Surprised? I know, me too. I just said I love teaching online, but I cannot teach online like I can face-to-face. Those two statements seem contradictory, right?

Not really. It’s true that in my time teaching online, I’ve learned that some things that I can say and do in a face-to-face setting just don’t work online. Period. Like responding quickly to struggling group dynamics. Or having a good discussion when only some students are using a microphone and the others participate 140 characters (or less) at a time. Sometimes there’s a lag between my voice and the slideshow itself. Yes, all these are the realities of online teaching. But this focuses on how online falls short of face-to-face teaching. What’s wrong with this focus is that people assume face-to-face is a good baseline for judging the quality of online. That if it’s not like face-to-face, it’s not good.

Is this really true, though? What if we’re asking the wrong question here? Maybe we should be asking something different, like: What can you do online that you can’t do face-to-face? Here’s where the good stuff comes out.

I can simultaneously watch multiple groups edit a shared document in real time as part of in-class group work. I can combine video and other web-conferencing tools (e.g., drawing, concept mapping) that get students making use of their knowledge. I can record it and share it with the click of a button. And we do it, together. Sometimes in a way that happens all at once, in class (like face-to-face). But sometimes more slowly, over time, while we all watch resources and knowledge build between people who will never in their lives meet in person. You know, not face-to-face.

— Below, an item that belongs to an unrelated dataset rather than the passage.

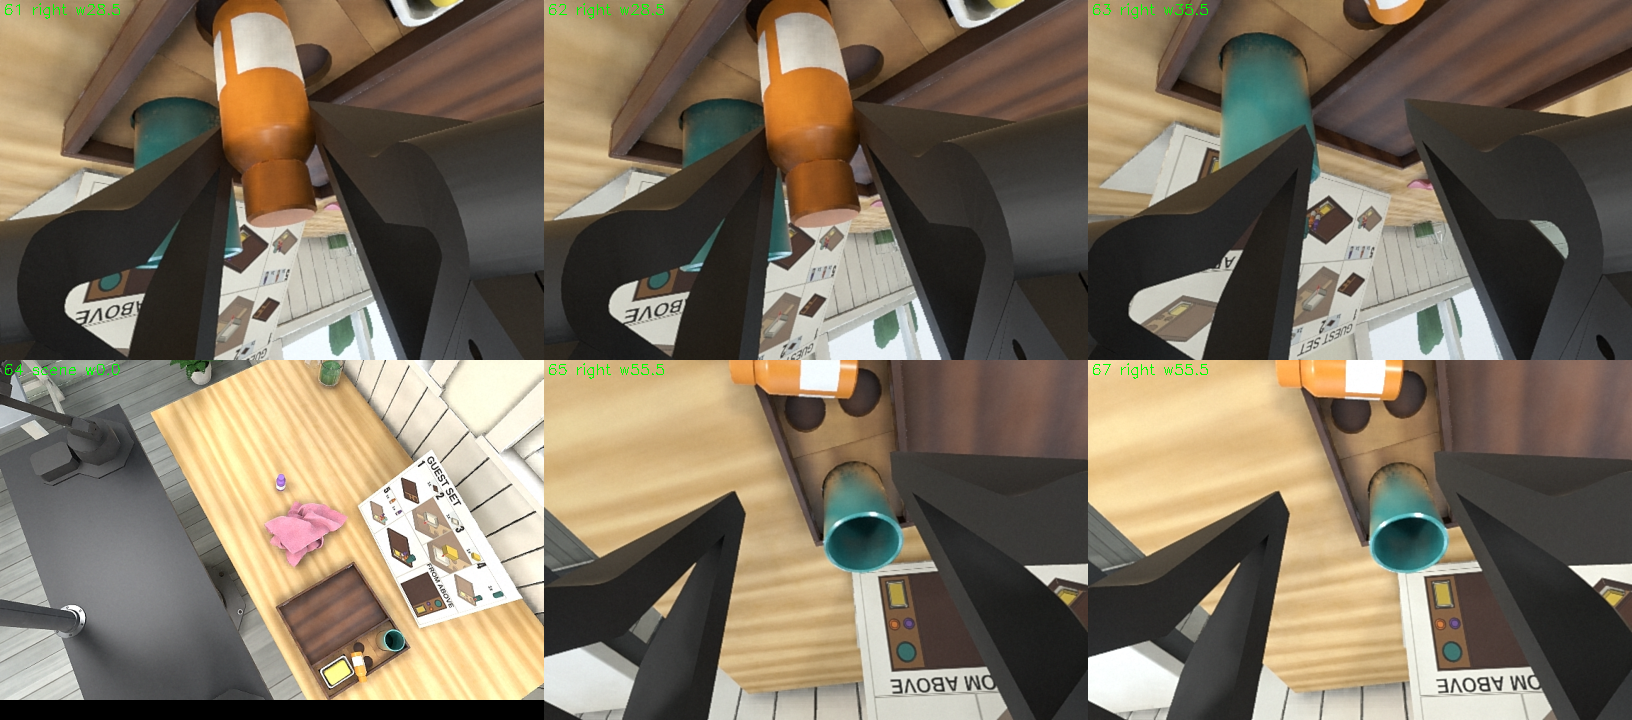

Not-face-to-face frees up our lives so learning happens more often, more informally and more conveniently within communities of people all over the world. People who are smart, capable and willing to contribute to the world in a way that makes it better, even if it’s only a little bit at a time.

Sure, I could do some of that in face-to-face settings too. But not all of it. And not the same way, either. Teaching online requires me to be more aware of the problems created by not being face-to-face – and that’s challenging, no doubt. But teaching online also allows me to take advantage of what the technologies offer that cannot be achieved when face-to-face.

That’s a challenge I’ve come to enjoy immensely.